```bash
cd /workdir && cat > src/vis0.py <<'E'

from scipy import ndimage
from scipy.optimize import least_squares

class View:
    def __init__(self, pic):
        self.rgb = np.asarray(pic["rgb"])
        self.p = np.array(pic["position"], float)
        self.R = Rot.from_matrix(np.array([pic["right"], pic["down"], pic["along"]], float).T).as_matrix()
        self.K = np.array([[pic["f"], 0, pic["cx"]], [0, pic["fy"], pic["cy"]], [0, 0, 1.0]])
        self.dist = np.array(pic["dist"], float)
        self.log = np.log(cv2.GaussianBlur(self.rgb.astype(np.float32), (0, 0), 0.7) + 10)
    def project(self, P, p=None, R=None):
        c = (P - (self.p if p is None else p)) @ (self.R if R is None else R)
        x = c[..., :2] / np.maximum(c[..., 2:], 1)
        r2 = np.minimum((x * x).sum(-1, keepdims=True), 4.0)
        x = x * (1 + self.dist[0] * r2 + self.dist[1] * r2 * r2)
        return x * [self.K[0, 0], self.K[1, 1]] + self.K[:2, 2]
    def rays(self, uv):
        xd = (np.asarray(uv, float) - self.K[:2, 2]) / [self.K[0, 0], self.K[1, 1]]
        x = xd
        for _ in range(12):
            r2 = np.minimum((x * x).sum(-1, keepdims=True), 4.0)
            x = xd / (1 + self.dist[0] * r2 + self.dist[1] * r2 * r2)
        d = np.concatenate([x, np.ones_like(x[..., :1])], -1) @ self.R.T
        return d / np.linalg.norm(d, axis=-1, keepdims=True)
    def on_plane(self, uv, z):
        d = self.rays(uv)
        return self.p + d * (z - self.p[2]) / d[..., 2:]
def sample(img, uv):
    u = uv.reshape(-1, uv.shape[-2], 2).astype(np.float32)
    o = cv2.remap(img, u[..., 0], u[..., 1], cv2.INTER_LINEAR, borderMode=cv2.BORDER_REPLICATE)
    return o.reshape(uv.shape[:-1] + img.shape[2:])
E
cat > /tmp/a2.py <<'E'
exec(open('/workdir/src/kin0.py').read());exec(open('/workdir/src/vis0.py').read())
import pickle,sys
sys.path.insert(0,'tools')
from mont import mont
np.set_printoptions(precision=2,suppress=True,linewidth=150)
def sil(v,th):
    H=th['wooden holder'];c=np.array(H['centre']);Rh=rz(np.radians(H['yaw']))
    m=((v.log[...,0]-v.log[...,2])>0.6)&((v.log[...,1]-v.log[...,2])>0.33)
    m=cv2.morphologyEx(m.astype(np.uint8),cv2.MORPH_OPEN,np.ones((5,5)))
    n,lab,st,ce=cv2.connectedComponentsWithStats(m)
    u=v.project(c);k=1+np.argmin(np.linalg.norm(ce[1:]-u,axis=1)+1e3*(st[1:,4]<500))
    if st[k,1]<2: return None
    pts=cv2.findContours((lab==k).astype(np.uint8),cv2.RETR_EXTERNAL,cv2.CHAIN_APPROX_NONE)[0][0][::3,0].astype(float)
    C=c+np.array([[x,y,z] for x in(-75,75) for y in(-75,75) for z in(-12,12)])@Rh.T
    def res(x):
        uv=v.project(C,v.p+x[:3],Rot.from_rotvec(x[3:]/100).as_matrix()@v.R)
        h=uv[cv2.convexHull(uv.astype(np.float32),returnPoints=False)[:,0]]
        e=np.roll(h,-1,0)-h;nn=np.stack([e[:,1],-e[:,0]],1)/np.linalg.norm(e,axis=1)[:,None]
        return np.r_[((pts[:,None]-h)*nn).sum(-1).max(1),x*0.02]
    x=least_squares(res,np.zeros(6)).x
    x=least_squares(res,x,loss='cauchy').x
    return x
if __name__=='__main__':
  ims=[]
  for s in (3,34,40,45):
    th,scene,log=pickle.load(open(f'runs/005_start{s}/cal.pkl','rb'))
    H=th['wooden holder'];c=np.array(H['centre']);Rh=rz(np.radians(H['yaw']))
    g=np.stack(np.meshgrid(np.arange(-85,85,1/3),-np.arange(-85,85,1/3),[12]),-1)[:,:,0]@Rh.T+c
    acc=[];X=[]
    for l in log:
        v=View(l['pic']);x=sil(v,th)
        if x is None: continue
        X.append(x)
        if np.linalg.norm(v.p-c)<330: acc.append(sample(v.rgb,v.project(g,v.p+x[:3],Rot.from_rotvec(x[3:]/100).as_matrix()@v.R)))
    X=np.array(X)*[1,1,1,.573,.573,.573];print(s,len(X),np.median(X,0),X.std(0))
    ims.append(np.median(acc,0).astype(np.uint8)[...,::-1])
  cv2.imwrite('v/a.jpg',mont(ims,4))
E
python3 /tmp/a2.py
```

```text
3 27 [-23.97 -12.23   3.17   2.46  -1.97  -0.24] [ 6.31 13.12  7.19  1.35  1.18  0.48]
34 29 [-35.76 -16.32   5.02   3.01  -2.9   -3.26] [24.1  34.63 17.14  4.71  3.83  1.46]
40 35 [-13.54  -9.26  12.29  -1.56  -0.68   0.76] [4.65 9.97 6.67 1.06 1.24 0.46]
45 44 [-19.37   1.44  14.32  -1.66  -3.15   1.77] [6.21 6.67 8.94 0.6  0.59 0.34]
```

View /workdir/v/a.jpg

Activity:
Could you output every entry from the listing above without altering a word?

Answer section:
```bash
cd /workdir && cat > src/vis0.py <<'E'

from scipy import ndimage
from scipy.optimize import least_squares

class View:
    def __init__(self, pic):
        self.rgb = np.asarray(pic["rgb"])
        self.p = np.array(pic["position"], float)
        self.R = Rot.from_matrix(np.array([pic["right"], pic["down"], pic["along"]], float).T).as_matrix()
        self.K = np.array([[pic["f"], 0, pic["cx"]], [0, pic["fy"], pic["cy"]], [0, 0, 1.0]])
        self.dist = np.array(pic["dist"], float)
        self.log = np.log(cv2.GaussianBlur(self.rgb.astype(np.float32), (0, 0), 0.7) + 10)
    def project(self, P, p=None, R=None):
        c = (P - (self.p if p is None else p)) @ (self.R if R is None else R)
        x = c[..., :2] / np.maximum(c[..., 2:], 1)
        r2 = np.minimum((x * x).sum(-1, keepdims=True), 4.0)
        x = x * (1 + self.dist[0] * r2 + self.dist[1] * r2 * r2)
        return x * [self.K[0, 0], self.K[1, 1]] + self.K[:2, 2]
    def rays(self, uv):
        xd = (np.asarray(uv, float) - self.K[:2, 2]) / [self.K[0, 0], self.K[1, 1]]
        x = xd
        for _ in range(12):
            r2 = np.minimum((x * x).sum(-1, keepdims=True), 4.0)
            x = xd / (1 + self.dist[0] * r2 + self.dist[1] * r2 * r2)
        d = np.concatenate([x, np.ones_like(x[..., :1])], -1) @ self.R.T
        return d / np.linalg.norm(d, axis=-1, keepdims=True)
    def on_plane(self, uv, z):
        d = self.rays(uv)
        return self.p + d * (z - self.p[2]) / d[..., 2:]
def sample(img, uv):
    u = uv.reshape(-1, uv.shape[-2], 2).astype(np.float32)
    o = cv2.remap(img, u[..., 0], u[..., 1], cv2.INTER_LINEAR, borderMode=cv2.BORDER_REPLICATE)
    return o.reshape(uv.shape[:-1] + img.shape[2:])
E
cat > /tmp/a2.py <<'E'
exec(open('/workdir/src/kin0.py').read());exec(open('/workdir/src/vis0.py').read())
import pickle,sys
sys.path.insert(0,'tools')
from mont import mont
np.set_printoptions(precision=2,suppress=True,linewidth=150)
def sil(v,th):
    H=th['wooden holder'];c=np.array(H['centre']);Rh=rz(np.radians(H['yaw']))
    m=((v.log[...,0]-v.log[...,2])>0.6)&((v.log[...,1]-v.log[...,2])>0.33)
    m=cv2.morphologyEx(m.astype(np.uint8),cv2.MORPH_OPEN,np.ones((5,5)))
    n,lab,st,ce=cv2.connectedComponentsWithStats(m)
    u=v.project(c);k=1+np.argmin(np.linalg.norm(ce[1:]-u,axis=1)+1e3*(st[1:,4]<500))
    if st[k,1]<2: return None
    pts=cv2.findContours((lab==k).astype(np.uint8),cv2.RETR_EXTERNAL,cv2.CHAIN_APPROX_NONE)[0][0][::3,0].astype(float)
    C=c+np.array([[x,y,z] for x in(-75,75) for y in(-75,75) for z in(-12,12)])@Rh.T
    def res(x):
        uv=v.project(C,v.p+x[:3],Rot.from_rotvec(x[3:]/100).as_matrix()@v.R)
        h=uv[cv2.convexHull(uv.astype(np.float32),returnPoints=False)[:,0]]
        e=np.roll(h,-1,0)-h;nn=np.stack([e[:,1],-e[:,0]],1)/np.linalg.norm(e,axis=1)[:,None]
        return np.r_[((pts[:,None]-h)*nn).sum(-1).max(1),x*0.02]
    x=least_squares(res,np.zeros(6)).x
    x=least_squares(res,x,loss='cauchy').x
    return x
if __name__=='__main__':
  ims=[]
  for s in (3,34,40,45):
    th,scene,log=pickle.load(open(f'runs/005_start{s}/cal.pkl','rb'))
    H=th['wooden holder'];c=np.array(H['centre']);Rh=rz(np.radians(H['yaw']))
    g=np.stack(np.meshgrid(np.arange(-85,85,1/3),-np.arange(-85,85,1/3),[12]),-1)[:,:,0]@Rh.T+c
    acc=[];X=[]
    for l in log:
        v=View(l['pic']);x=sil(v,th)
        if x is None: continue
        X.append(x)
        if np.linalg.norm(v.p-c)<330: acc.append(sample(v.rgb,v.project(g,v.p+x[:3],Rot.from_rotvec(x[3:]/100).as_matrix()@v.R)))
    X=np.array(X)*[1,1,1,.573,.573,.573];print(s,len(X),np.median(X,0),X.std(0))
    ims.append(np.median(acc,0).astype(np.uint8)[...,::-1])
  cv2.imwrite('v/a.jpg',mont(ims,4))
E
python3 /tmp/a2.py
```

```text
3 27 [-23.97 -12.23   3.17   2.46  -1.97  -0.24] [ 6.31 13.12  7.19  1.35  1.18  0.48]
34 29 [-35.76 -16.32   5.02   3.01  -2.9   -3.26] [24.1  34.63 17.14  4.71  3.83  1.46]
40 35 [-13.54  -9.26  12.29  -1.56  -0.68   0.76] [4.65 9.97 6.67 1.06 1.24 0.46]
45 44 [-19.37   1.44  14.32  -1.66  -3.15   1.77] [6.21 6.67 8.94 0.6  0.59 0.34]
```

View /workdir/v/a.jpg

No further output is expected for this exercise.